The provided material files are here mppDensityR(eal) mppDensity(I)mag mppCompR(eal) mppCompI(mag), with the values of the real and imaginary part of the equivalent density and bulk modulus of the MPP.

  • Format for equivalent density and bulk modulus values *.txt files (Columns: frequency, real/imag part value)
    50  12.9877351395964
    55  14.2865086534968
    60  15.5852821673803
    .      .
    .      .
    
  • Defining MPP material in the xml-scheme. The frequency dependent values for the MPP-emulation are then linearly interpolated in the material matMPP.xml for each frequency step.
    <densityComplex>
      <linear>
        <real> sample1D('mppDensityR.txt',f,1) </real>
        <imag> sample1D('mppDensityI.txt',f,1) </imag>
      </linear>
    </densityComplex>
    

XML Simulation Setup

The ready-to-use xml file is provided here.

Here, we will just discuss the main parts of the XML description file.

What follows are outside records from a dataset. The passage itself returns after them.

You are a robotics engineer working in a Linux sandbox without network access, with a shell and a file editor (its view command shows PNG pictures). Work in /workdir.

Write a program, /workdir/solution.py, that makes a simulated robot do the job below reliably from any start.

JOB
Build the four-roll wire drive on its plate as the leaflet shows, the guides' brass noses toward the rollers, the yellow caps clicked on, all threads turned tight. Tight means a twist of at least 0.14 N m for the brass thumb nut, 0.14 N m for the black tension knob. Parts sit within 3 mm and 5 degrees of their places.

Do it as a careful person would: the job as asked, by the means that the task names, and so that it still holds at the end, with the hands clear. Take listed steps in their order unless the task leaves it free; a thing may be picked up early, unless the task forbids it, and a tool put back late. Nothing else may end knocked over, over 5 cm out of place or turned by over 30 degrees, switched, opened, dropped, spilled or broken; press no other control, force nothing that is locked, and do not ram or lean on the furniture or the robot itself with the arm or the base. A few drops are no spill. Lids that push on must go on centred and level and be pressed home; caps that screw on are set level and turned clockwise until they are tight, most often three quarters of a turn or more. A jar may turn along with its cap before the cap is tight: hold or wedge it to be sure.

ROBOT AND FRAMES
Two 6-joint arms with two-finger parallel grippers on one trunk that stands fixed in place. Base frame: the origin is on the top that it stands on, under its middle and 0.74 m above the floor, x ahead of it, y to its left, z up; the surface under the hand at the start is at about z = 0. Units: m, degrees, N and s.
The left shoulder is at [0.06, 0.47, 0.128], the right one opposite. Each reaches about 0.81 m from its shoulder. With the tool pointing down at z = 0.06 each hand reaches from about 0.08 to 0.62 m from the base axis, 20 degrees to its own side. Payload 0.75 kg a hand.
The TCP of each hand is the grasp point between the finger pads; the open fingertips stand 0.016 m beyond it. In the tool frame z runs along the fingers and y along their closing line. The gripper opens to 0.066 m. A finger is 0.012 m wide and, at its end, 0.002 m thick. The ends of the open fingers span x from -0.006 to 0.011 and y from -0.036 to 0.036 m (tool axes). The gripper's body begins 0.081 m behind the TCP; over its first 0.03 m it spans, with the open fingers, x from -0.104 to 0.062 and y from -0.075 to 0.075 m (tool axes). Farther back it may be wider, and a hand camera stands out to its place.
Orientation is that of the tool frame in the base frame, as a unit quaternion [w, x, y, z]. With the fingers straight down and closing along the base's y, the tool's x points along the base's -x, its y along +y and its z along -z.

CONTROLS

  • Domains with regions (mesh scaled to mm) and nonconforming grid list and specifying evaluation points (set appropriate coordinate values) for computation of the transmission loss.

    <fileFormats>
     <input>
       <hdf5 id="h1" scaleFac="1e-3" fileName="muffler1NMG1.h5"/>
       <hdf5 id="h2" scaleFac="1e-3" fileName="muffler1NMG2.h5"/>
     </input>
     <output>
      <hdf5/>
      <text id="txt"/>
     </output>
     <materialData format="xml" file="matMPP.xml"/>
    </fileFormats>
    <domain geometryType="axi">
      <regionList>
        <region name="airEl" material="air"/>
        <region name="damp" material="air"/>
        <region name="mpp" material="MPP1"/>
      </regionList>
      <nodeList>
        <nodes name="excitep">
          <coord x="0.0" y="1.2345" z="0.0"/>
        </nodes>
        <nodes name="surfinp">
          <coord x="0.0" y="1.2345" z="0.0"/>
        </nodes>
        <nodes name="surfOutp">
          <coord x="0.0" y="1.2345" z="0.0"/>
        </nodes>
      </nodeList>
      <ncInterfaceList>
       <ncInterface name="i1" slaveSide="I1slave" masterSide="I1master"/>
       <ncInterface name="i2" slaveSide="I2slave" masterSide="I2master"/>
      </ncInterfaceList>
    </domain>
    

  • Start the sequence and define analysis

    <sequenceStep>
      <analysis>
        <harmonic>
          <numFreq> 1 </numFreq>
          <startFreq> 1000 </startFreq>
          <stopFreq> 1000 </stopFreq>
          <sampling>linear</sampling>
        </harmonic>
      </analysis>
    

  • Define PDE for acoustics with nonconforming interface list

      <pdeList>
        <acoustic>
          <regionList>
            <region name="airEl"/>
            <region name="damp" dampingId="myPml"/>
            <region name="mpp" complexFluid="yes"/>
          </regionList>
          <ncInterfaceList>
            <ncInterface name="i1" nitscheFactor="50" formulation="Nitsche"/>
            <ncInterface name="i2" nitscheFactor="50" formulation="Nitsche"/>
          </ncInterfaceList>  
    

  • Define the PML (Perfectly Matched Layer) used for free field radiation

         <dampingList>
          <pml id="myPml">
            <type> inverseDist </type>
            <dampFactor>1.0</dampFactor>
          </pml>
        </dampingList>
    

  • Define excitation and output result

        <bcsAndLoads>
          <normalVelocity name="excite" value="1"/>
        </bcsAndLoads>
       <storeResults>
          <nodeResult complexFormat="realImag" type="acouPressure">
            <allRegions/>
            <nodeList>
              <nodes name="excitep" outputIds="txt"/>
              <nodes name="surfinp" outputIds="txt"/>
              <nodes name="surfOutp" outputIds="txt"/>
            </nodeList>
          </nodeResult>
        </storeResults>
    

Perform the openCFS simulation by executing

cfs Muffler1MPPnmg

Result

You can now investigate the results in paraview. For the computation of the transmission loss or reflection coefficient, use the *.txt output of the specified points as input for the 2-microphone method DIN EN ISO 10534-2 or 3-microphone method here.